Essa medida consiste na semeadura de híbridos convencionais (ou seja, não-Bt) em uma proporção correspondente a 10% da área cultivada com milho Bt, sendo que o porte e ciclo vegetativo de ambos os híbridos devem ser similares ou, de preferência, isogênicos. A área de refúgio atua preservando lagartas suscetíveis às toxinas do Bt, para cruzar com possíveis adultos sobreviventes na área de milho transgênico. Dessa forma, a seleção de raças resistentes pode ser retardada ou, até mesmo, evitada por completo.

Para que esse cruzamento entre indivíduos suscetíveis e resistentes ocorra, a área de refúgio não pode estar localizada a mais de 800 m de distância das plantas de milho Bt, já que essa é a distância máxima de dispersão dos adultos da lagarta-do-cartucho (Spodoptera frugiperda). Para glebas com dimensões maiores, devem ser utilizadas faixas de refúgio internas. A proximidade entre os cultivos Bt e não-Bt é crucial para evitar o cruzamento entre dois indivíduos resistentes, que poderia resultar no surgimento de uma raça resistente pura (homozigota).

Figura 1. A adoção das áreas de refúgio mantém a característica de suscetibilidade ao Bt nas populações de lagartas.

Fonte: Bernardi et al. (2016)

Quem é responsável por executar a área de refúgio?

Ao abrir uma embalagem de sementes de milho Bt, o produtor assume a responsabilidade de seguir as normas do Manejo da Resistência de Insetos, incluindo a execução da área de refúgio. Geralmente, há um contrato para tal fim anexado junto à embalagem, além de um guia de produtos e práticas recomendadas pela CTNBio (Comissão Técnica Nacional de Biossegurança). Portanto, o produtor é o agente responsável por aplicar corretamente essas regras, visando manter por mais tempo os benefícios que essa tecnologia traz ao seu sistema de produção.

Pode ser realizado o controle de lagartas na área de refúgio?

Sim. Segundo as recomendações da CTNBio, é permitida a utilização de outros métodos de controle na área de refúgio, incluindo inseticidas, desde que não sejam bioinseticidas à base de Bt. Entretanto, como o objetivo do refúgio é preservar parte da população de lagartas suscetíveis, não é recomendado o uso exacerbado de inseticidas nessas áreas. Mas se considerarmos que é muito difícil obter-se uma taxa de controle de 100% com os inseticidas disponíveis atualmente no mercado, o equilíbrio natural das lagartas tende a ser mantido.

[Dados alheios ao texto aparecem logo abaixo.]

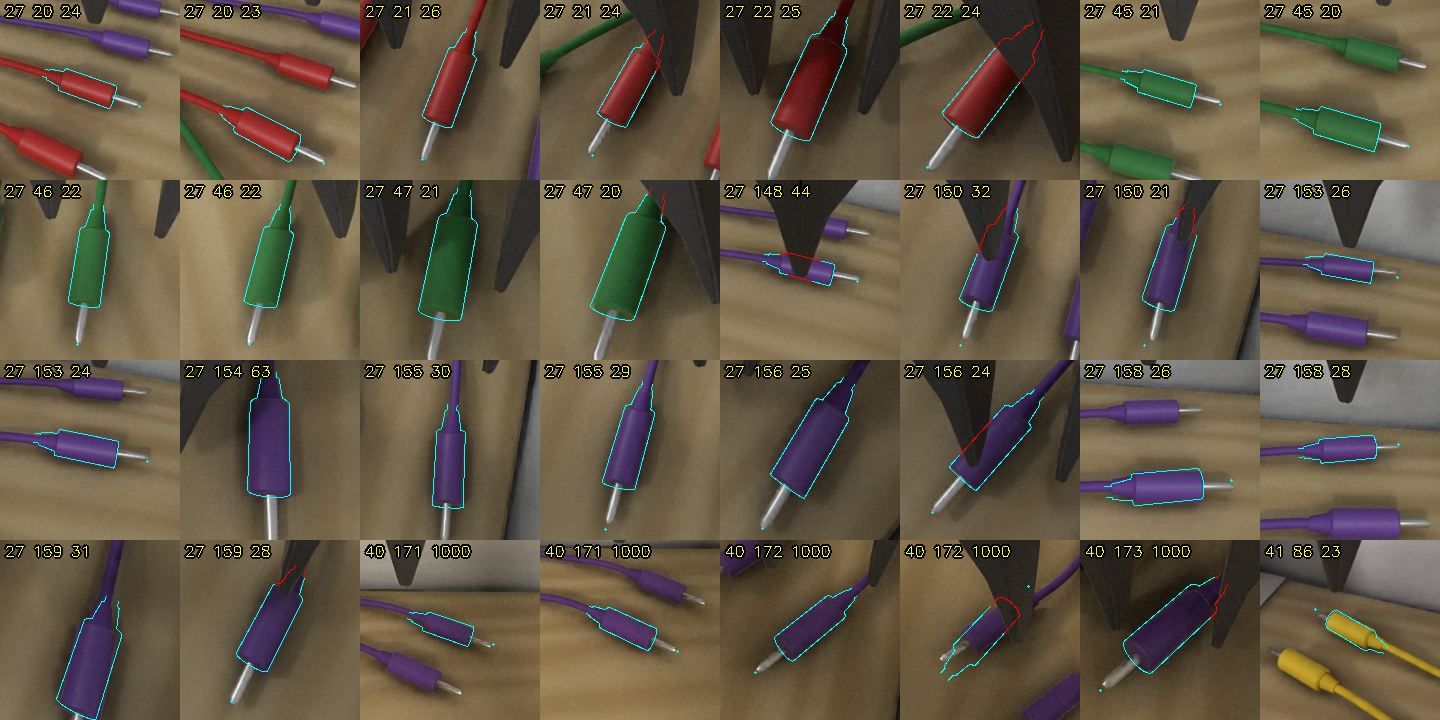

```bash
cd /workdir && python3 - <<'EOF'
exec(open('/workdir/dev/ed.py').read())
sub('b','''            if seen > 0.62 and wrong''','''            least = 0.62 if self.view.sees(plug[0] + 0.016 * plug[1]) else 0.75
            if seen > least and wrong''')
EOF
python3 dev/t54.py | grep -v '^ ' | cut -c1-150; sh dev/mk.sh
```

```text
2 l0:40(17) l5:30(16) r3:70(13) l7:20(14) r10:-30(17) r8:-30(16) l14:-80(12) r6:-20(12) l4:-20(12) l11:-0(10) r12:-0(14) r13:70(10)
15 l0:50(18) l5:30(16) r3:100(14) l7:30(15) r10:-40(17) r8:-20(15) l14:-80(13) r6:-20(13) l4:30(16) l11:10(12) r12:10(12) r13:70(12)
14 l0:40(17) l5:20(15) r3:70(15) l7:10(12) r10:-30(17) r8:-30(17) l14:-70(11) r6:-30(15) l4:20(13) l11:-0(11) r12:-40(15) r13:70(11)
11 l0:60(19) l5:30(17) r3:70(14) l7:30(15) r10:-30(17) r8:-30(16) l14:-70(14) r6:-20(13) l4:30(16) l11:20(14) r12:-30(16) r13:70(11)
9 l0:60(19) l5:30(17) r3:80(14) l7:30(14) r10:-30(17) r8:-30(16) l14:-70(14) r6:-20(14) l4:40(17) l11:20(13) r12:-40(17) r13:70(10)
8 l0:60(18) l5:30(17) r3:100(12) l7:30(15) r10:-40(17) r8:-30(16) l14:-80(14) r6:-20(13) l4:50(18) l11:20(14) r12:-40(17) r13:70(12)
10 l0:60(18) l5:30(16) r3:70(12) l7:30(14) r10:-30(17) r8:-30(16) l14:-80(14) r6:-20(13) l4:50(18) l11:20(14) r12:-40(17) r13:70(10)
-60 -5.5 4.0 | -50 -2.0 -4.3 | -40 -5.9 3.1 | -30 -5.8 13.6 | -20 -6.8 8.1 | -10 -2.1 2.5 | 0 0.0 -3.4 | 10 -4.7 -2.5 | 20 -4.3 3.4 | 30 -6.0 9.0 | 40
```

Figura 2. Opções de planejamento para áreas de refúgio.

Fonte: Bernardi et al. (2016)

Quais os riscos de não se utilizar a área de refúgio?

O principal risco é a rápida seleção de biótipos de lagartas resistentes às toxinas do Bt. No caso da lagarta-do-cartucho (Spodoptera frugiperda), como a sua capacidade de dispersão não é tão alta (no máximo 800 m), o produtor que não realizar corretamente o manejo da resistência será a primeira vítima da quebra de eficiência da tecnologia Bt, não obtendo mais o controle desejado da praga.

Embora as principais espécies de lagartas controladas pelas toxinas do Bt sejam polífagas (alimentam-se de vários grupos de plantas) e multivoltinas (produzem várias gerações por ano), quando submetidas a uma grande área cultivada com uma única cultura, acabam em uma situação de monofagia funcional, por não terem outra fonte de alimento ao seu alcance. Assim, os refúgios naturais que poderiam reduzir a pressão de seleção de biótipos resistentes tornam-se pouco eficazes. Portanto, a semeadura de áreas de refúgio é essencial para garantir a durabilidade da tecnologia Bt.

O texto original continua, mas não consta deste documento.